= Studio Watts Workshop =

Arts organization based in Los Angeles, California, US

The Studio Watts Workshop was an arts organization founded in 1964 and based in the Watts neighborhood of Los Angeles, dedicated to providing working space for artists and offering a broad range of arts workshops for the local community.

==History==

The principal organizers of the Studio Watts Workshop were jazz musician Jayne Cortez and accountant and arts patron James Woods. Woods, who worked at a local savings and loan, and his wife Margo Woods, a probation officer, provided the funding for the workshop's initial operating costs, because of their conviction that art could be a tool for social change. Woods found a location for the workshop, renting an empty furniture outlet on 104th Street and Grandee Avenue, and called together a group of eight artists to begin to plan what would become the Studio Watts Workshop. After the Watts riots led to renewed attention on the neighborhood, there were new opportunities for support and donations that led to the group being able to provide training for about 150 students in the visual arts, writing, drama, dance, and music.

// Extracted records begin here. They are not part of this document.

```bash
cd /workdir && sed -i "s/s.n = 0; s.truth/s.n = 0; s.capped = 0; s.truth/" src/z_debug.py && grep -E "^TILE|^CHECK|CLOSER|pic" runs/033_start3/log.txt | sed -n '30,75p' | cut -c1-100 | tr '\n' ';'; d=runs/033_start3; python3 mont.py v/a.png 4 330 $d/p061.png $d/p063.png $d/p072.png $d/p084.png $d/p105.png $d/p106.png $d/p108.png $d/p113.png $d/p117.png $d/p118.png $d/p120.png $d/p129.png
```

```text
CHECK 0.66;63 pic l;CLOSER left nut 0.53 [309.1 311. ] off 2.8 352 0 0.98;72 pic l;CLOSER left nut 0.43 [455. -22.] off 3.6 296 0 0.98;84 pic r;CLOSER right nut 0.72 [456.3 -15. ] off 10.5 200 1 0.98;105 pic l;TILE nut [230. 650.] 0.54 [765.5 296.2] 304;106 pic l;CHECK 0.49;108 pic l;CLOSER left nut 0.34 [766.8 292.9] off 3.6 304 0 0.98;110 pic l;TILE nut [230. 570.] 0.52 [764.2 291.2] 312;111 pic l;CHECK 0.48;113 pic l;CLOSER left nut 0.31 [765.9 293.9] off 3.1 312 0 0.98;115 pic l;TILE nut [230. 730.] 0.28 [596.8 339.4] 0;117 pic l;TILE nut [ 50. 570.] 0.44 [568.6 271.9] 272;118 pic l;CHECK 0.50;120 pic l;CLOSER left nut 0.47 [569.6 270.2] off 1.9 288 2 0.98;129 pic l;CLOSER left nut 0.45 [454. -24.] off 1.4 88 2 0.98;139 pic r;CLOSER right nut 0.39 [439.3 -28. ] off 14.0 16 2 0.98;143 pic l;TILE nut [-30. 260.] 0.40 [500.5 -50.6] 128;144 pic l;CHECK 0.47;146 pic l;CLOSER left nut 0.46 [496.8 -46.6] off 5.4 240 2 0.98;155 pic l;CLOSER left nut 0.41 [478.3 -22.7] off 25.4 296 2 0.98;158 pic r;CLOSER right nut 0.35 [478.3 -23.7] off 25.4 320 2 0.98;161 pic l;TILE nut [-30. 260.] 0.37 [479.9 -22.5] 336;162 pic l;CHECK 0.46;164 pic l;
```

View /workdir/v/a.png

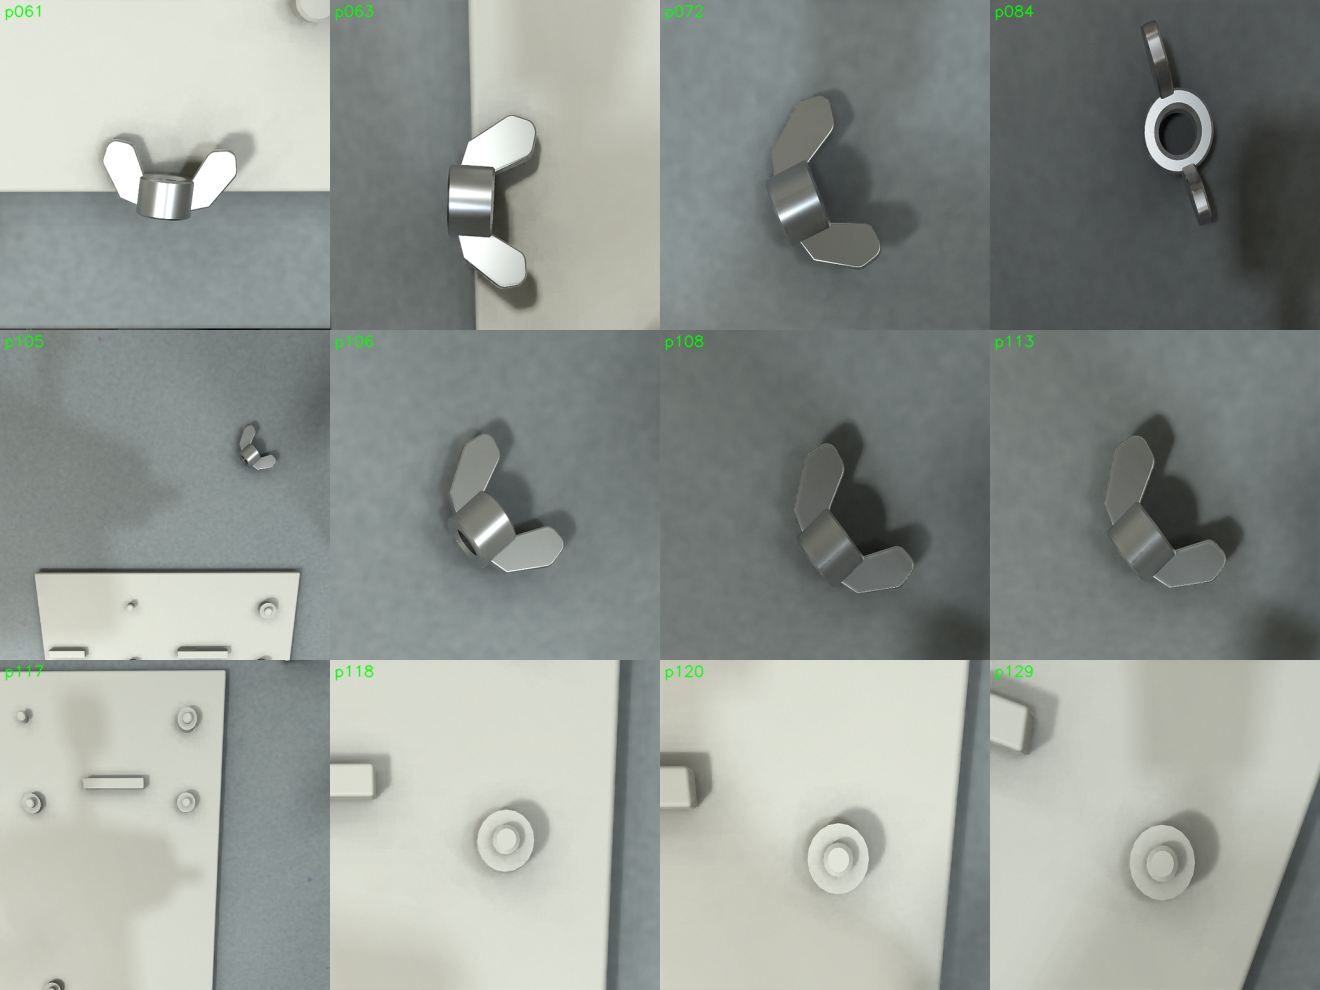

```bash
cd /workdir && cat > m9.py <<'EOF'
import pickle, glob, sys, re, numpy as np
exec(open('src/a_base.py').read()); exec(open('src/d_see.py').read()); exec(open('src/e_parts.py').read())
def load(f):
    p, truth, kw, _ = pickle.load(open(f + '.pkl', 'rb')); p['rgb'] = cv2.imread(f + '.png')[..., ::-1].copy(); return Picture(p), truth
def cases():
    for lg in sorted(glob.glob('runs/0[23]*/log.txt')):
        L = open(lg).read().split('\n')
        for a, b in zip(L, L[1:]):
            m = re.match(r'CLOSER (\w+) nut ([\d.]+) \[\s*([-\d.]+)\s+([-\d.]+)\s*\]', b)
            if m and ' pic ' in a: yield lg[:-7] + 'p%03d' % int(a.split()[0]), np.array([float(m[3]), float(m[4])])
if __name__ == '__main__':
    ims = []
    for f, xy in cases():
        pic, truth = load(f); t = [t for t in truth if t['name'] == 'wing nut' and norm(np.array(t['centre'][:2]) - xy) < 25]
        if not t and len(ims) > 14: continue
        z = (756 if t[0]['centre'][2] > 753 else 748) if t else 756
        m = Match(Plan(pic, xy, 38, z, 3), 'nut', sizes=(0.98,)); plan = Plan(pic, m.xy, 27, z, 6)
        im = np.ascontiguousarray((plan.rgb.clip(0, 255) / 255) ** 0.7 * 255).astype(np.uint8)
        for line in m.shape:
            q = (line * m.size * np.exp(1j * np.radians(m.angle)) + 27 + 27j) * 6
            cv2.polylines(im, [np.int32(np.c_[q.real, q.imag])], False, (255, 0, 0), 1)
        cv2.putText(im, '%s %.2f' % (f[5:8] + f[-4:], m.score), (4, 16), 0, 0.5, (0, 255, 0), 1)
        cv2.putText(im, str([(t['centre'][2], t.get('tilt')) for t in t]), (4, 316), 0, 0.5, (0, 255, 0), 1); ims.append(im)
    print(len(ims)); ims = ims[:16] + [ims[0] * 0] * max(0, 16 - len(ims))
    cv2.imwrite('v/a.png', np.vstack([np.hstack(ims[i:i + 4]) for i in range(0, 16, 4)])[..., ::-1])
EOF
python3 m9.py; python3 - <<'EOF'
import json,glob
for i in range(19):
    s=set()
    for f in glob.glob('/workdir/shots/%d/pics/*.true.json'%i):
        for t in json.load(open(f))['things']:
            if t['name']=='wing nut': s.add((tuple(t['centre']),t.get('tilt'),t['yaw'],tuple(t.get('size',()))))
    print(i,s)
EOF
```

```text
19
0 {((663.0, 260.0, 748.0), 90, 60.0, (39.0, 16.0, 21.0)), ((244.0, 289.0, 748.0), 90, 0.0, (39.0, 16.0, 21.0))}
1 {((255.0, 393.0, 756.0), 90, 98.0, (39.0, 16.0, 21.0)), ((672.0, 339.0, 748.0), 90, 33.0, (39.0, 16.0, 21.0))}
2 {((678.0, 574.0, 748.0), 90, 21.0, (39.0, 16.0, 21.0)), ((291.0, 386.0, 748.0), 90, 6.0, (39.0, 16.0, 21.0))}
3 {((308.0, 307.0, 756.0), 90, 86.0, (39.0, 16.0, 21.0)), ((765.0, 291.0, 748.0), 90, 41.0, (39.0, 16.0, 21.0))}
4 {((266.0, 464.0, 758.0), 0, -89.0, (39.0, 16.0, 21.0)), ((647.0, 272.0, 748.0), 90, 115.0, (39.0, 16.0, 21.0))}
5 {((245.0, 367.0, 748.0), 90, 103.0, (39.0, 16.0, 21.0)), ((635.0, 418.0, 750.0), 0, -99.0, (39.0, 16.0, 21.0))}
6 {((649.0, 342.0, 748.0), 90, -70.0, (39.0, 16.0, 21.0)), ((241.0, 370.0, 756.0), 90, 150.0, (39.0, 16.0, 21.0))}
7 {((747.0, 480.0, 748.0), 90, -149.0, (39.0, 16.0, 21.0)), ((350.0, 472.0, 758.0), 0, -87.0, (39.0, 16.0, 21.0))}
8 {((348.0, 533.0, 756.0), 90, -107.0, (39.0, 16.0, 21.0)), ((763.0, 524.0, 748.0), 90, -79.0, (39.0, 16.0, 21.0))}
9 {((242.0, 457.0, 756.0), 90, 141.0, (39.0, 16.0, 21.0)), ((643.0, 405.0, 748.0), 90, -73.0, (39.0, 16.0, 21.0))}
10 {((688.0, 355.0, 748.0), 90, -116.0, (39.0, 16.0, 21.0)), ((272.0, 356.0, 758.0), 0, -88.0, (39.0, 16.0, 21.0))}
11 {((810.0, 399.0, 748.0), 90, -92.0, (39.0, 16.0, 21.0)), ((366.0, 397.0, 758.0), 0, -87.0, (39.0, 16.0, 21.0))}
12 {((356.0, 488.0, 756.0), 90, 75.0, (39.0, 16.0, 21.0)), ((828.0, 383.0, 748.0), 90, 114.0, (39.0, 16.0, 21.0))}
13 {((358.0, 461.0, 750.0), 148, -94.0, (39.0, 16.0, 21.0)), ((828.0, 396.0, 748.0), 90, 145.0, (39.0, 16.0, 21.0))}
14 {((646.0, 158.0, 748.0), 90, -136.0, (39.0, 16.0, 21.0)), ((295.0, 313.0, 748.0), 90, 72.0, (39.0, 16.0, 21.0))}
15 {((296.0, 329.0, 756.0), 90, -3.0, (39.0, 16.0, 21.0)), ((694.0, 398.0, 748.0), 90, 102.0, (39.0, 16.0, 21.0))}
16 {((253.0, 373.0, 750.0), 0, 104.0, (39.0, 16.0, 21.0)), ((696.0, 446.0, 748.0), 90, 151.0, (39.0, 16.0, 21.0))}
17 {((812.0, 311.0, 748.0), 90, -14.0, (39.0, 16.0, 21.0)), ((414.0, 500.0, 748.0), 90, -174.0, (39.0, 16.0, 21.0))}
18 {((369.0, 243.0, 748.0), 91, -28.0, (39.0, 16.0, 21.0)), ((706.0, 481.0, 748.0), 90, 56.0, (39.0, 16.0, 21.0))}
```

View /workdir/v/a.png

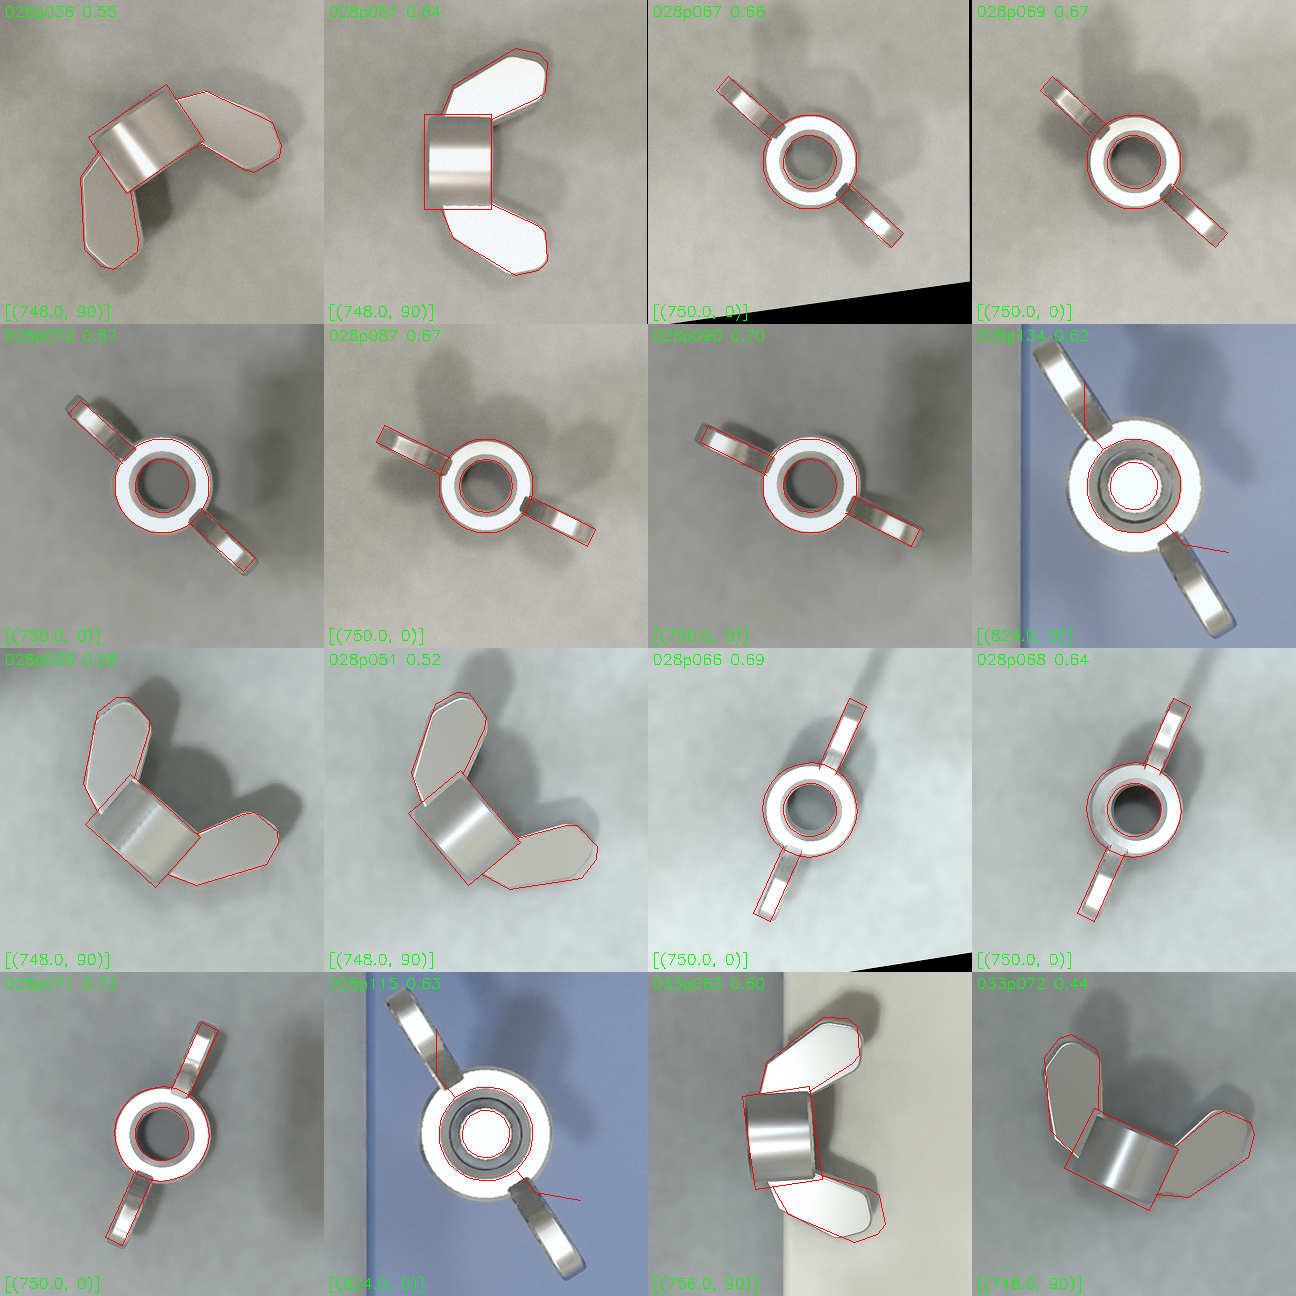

In order to work in the Studio Watts Workshop space, artists had to agree to give public exhibitions of their work at least two times a year in Watts and in an artistic space outside the area and also to provide free instruction to any student with, in the words of James Woods, "the initiative and the desire to participate in the creative arts." Some of the early 'masters' to students were sculptor Guy Miller; Bruce Strobridge, a painter and sculptor who also had previously served in the Army with Woods; and Anna Halprin, renowned international dance performer and teacher. A more detailed narrative on the Woods-Halprin collaboration can be found in Robby Herbst's April 2014 article "Ceremony of Us" published in East of Borneo, the Cal Arts School of Art's online magazine of LA contemporary arts. Bill Cosby and celebrated dance performers Marge & Gower Champion were also early supporters. Woods also produced and directed several plays (many original) at the Studio with student actors, to some acclaim. The celebrated poet Wanda Coleman, later known as the "Unofficial Poet Laureate of LA" was deeply engaged with early literary efforts among students at Studio Watts. In the late 1960s the Ford Foundation provided program funding to Woods and the Studio for its diverse initiatives. This was complemented by significant funding from the Doris Duke Foundation. Many Los Angeles professionals were friends of Studio Watts Workshop and donated their time and services to its governance. Others, such as John Blaine, worked as full-time Studio Watts staff. In the early years, UCLA management professor Will Mc Whinney worked with Woods on strategy and leadership issues and LA native Joel Fadem, then a Yale University grad student and later at UCLA, assisted Woods in many foundation fund raising efforts.

In 1971, the Studio Watts Workshop received a $75,000 Ford Foundation grant to study how the arts could be used in low-income housing projects and Woods used the grant, together with a grant from the Department of Housing and Urban Development and from other donations, to construct a 144-unit complex of rent-subsidized apartments. The Studio Watts Workshop became the Watts Community Housing Corporation, and spaces were set aside for arts workshops and gallery. Beginning in the 1970s, federal arts funding was drastically reduced and the Watts Community Housing Corporation could no longer support arts activity. In 1992, Woods, who was on the board of the Watts Community Housing Corporation, was continuing his efforts to advocate with the Department of Housing and Urban Development for allocating a part of the complex's rent income for arts programming.

==Programs==

One of the studio's best-known projects was an annual Chalk-In, first held in 1968 as a way to encourage community participation in the arts. Young people were invited to draw on a block-long section of sidewalk on 103rd Street. Twelve-year-old Richard Wyatt won the top prize at the first Chalk-In and credits the experience for starting him on his career as a prominent Los Angeles muralist. Other Studio efforts to integrate the arts into the Watts community included design programs, media production classes and facilities, a folk art archive, and dance, theater and other arts productions.

Because of Woods' active involvement in the Watts arts community, in 1968 he was invited by the Los Angeles Music Center to organize the first Los Angeles Festival of the Performing Arts. Even while moonlighting as a doorman at a Hollywood jazz club (Shelly's Manne-Hole), he would go on to organize the second and third festivals (in 1969 and 1970), and artists affiliated with the Studio Watts Workshop were among the participants.
During the period when Studio Watts transitioned into low cost housing with artists-in-residence as a component, Woods also was instrumental in organizing "The Meeting at Watts Towers," a venue attracting both the new and old of the Watts community to honor its past, raise awareness on current issues, and celebrate the future. A comprehensive review of community arts in Watts may be found in "Watts: Art and Social Change in Los Angeles, 1965-2002" the 2003 exhibition catalogue of Marquette University's Haggerty Museum of Art, curated by Director, Curtis Carter (complete 68-page catalogue available on line).